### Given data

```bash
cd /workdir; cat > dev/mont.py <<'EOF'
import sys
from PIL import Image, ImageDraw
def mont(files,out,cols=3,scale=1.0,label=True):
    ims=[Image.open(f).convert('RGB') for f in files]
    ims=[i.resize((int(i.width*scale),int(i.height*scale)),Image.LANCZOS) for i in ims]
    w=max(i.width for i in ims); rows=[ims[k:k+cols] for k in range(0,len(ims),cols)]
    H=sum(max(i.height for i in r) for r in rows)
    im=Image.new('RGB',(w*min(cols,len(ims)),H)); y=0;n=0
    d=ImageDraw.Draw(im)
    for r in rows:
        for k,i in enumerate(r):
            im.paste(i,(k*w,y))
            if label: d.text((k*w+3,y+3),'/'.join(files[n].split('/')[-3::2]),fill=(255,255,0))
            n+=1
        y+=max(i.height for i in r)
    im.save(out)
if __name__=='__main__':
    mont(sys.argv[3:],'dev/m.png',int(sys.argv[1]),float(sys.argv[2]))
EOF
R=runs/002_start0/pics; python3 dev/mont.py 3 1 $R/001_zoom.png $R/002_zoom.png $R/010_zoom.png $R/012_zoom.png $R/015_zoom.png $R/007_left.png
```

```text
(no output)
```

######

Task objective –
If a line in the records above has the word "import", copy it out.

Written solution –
import sys
from PIL import Image, ImageDraw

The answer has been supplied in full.